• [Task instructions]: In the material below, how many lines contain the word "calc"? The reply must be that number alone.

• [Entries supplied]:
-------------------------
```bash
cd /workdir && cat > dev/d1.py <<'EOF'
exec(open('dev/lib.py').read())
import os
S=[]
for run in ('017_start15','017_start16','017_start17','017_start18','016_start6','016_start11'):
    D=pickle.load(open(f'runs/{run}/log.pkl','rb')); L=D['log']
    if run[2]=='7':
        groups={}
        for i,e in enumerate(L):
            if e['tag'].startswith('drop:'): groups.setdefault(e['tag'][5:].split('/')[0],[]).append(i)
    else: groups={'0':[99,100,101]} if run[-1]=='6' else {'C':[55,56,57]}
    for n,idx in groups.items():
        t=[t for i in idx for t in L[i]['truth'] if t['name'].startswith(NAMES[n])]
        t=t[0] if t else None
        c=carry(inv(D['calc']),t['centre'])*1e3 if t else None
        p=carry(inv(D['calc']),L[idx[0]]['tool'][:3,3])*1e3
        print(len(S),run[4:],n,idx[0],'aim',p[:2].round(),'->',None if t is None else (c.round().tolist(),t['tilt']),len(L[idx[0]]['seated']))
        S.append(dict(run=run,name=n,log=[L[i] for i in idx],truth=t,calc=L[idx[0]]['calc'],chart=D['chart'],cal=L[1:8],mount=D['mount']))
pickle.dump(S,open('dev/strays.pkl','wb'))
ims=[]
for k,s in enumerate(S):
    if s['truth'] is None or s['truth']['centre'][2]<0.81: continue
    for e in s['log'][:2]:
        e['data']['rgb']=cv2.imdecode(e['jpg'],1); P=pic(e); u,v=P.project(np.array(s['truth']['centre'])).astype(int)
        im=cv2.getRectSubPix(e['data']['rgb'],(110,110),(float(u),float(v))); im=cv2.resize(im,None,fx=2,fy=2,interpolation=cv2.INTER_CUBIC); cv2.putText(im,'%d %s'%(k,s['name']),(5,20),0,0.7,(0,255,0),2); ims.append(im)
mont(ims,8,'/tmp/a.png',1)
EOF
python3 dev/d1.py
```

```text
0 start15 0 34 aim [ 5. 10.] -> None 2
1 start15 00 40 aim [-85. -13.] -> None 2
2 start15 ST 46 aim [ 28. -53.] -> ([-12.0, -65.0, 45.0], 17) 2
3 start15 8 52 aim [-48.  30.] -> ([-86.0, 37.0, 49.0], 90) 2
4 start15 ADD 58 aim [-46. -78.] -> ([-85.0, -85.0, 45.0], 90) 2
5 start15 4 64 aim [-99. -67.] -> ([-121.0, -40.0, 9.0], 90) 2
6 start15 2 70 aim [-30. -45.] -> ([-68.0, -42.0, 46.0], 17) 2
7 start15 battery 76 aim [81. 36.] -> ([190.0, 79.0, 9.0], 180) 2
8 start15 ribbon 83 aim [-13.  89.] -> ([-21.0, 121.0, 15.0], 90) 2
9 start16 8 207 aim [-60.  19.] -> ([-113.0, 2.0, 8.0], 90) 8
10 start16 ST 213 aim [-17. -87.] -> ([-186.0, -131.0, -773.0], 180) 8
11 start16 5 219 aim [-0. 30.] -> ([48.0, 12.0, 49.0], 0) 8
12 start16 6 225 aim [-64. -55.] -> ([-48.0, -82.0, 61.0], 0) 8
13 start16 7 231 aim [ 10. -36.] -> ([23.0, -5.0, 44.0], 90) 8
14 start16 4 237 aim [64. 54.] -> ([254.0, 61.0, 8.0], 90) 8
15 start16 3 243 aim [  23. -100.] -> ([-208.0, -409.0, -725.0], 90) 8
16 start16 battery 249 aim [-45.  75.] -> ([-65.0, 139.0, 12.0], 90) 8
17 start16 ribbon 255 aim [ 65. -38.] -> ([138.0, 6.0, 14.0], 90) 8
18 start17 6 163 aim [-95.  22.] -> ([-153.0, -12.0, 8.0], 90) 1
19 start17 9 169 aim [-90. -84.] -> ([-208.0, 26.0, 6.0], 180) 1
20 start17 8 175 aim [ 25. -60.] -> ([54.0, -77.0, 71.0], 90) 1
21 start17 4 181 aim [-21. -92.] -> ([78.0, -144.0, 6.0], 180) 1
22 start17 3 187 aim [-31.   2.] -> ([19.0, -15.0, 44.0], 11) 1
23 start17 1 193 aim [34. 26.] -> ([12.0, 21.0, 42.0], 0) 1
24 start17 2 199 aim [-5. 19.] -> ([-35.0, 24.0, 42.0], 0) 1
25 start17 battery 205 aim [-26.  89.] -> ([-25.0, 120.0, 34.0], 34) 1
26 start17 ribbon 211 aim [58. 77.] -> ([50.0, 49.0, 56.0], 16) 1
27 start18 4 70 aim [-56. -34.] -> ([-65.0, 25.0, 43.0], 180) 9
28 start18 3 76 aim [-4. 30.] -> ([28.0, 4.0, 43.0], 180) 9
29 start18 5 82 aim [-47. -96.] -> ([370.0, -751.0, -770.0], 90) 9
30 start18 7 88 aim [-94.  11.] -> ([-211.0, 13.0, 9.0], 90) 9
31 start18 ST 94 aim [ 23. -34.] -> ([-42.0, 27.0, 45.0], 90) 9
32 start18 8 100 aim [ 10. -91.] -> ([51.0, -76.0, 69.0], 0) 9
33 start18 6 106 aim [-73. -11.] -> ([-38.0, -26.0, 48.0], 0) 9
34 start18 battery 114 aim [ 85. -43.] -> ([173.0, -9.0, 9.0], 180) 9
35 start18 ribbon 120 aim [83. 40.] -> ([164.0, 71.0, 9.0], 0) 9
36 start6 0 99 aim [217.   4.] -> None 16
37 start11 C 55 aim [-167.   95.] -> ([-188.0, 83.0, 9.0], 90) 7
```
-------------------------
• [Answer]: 3